Dr. Norman Anderson

The journal American Psychologist — which is received automatically by any member of the APA — has just published an obituary for UNC Greensboro graduate Dr. Norman Anderson. Dr. Anderson was born right here in Greensboro, earning his MA and Ph.D in clinical psychology under the direction of Dr. Rosemery Nelson-Gray. He went on to become the Chief Executive Officer (CEO) of the American Psychological Association (APA), which is the top association for professional psychologists in the United States and the publisher of many of our major journals. He was also the founder of the National Institutes of Health Office of Behavioral and Social Sciences Research in the late 1990s, whose stated goal is to accelerate health-relevant scientific discovery via behavioral and social sciences research. Anderson was one of the first scientists to study how racism-related stress impacted the health of Black people in the United States, most notably in a famous 1989 Psychological Bulletin paper on how stress was associated with hypertension (high blood pressure) in Black Americans.

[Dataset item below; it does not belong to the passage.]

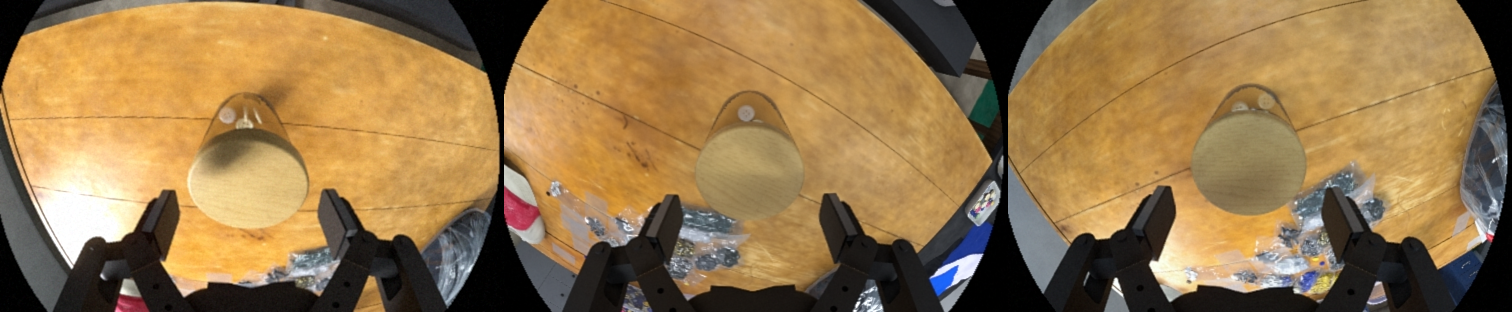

A long-time friend of UNC Greensboro and the Department of Psychology, he was a frequent visitor to the department and endowed several important prizes including the Norman B. Anderson Research Award to support graduate student research, particularly work aimed at supporting diversity in science or among scientists, and the Norman Anderson Travel Award (NATA) to support dissemination of scientific work conducted in the department at conferences.